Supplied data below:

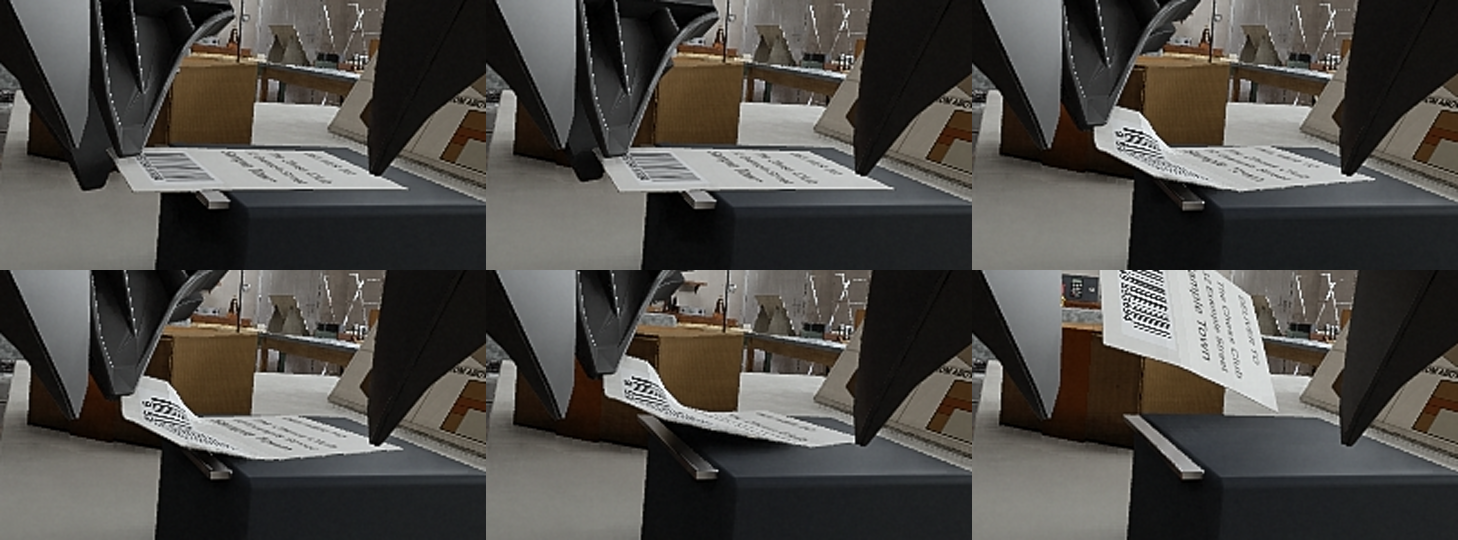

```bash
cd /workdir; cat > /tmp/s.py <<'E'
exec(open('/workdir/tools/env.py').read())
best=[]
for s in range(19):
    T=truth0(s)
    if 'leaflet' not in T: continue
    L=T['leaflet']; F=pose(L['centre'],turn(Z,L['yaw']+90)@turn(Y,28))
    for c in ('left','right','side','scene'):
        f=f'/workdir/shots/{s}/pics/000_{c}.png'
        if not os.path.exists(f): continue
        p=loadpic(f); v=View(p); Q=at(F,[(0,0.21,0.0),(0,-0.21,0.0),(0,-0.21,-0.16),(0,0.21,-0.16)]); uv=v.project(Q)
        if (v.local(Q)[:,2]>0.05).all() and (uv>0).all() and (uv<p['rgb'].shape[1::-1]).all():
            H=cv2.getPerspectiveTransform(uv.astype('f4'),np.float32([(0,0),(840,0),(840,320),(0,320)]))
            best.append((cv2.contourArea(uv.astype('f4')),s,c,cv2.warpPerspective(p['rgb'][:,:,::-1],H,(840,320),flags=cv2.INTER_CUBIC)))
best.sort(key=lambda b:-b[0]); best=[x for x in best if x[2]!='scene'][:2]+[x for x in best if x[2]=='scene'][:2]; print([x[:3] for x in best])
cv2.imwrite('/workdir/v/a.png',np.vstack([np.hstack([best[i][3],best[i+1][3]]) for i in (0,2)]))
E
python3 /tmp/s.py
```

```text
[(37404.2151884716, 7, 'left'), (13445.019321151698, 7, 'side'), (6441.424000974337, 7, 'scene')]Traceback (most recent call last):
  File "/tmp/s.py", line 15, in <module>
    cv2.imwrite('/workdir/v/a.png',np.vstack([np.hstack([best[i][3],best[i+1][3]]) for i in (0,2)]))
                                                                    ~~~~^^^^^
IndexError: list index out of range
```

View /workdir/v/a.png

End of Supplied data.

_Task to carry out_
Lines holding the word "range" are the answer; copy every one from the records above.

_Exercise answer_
for s in range(19):
IndexError: list index out of range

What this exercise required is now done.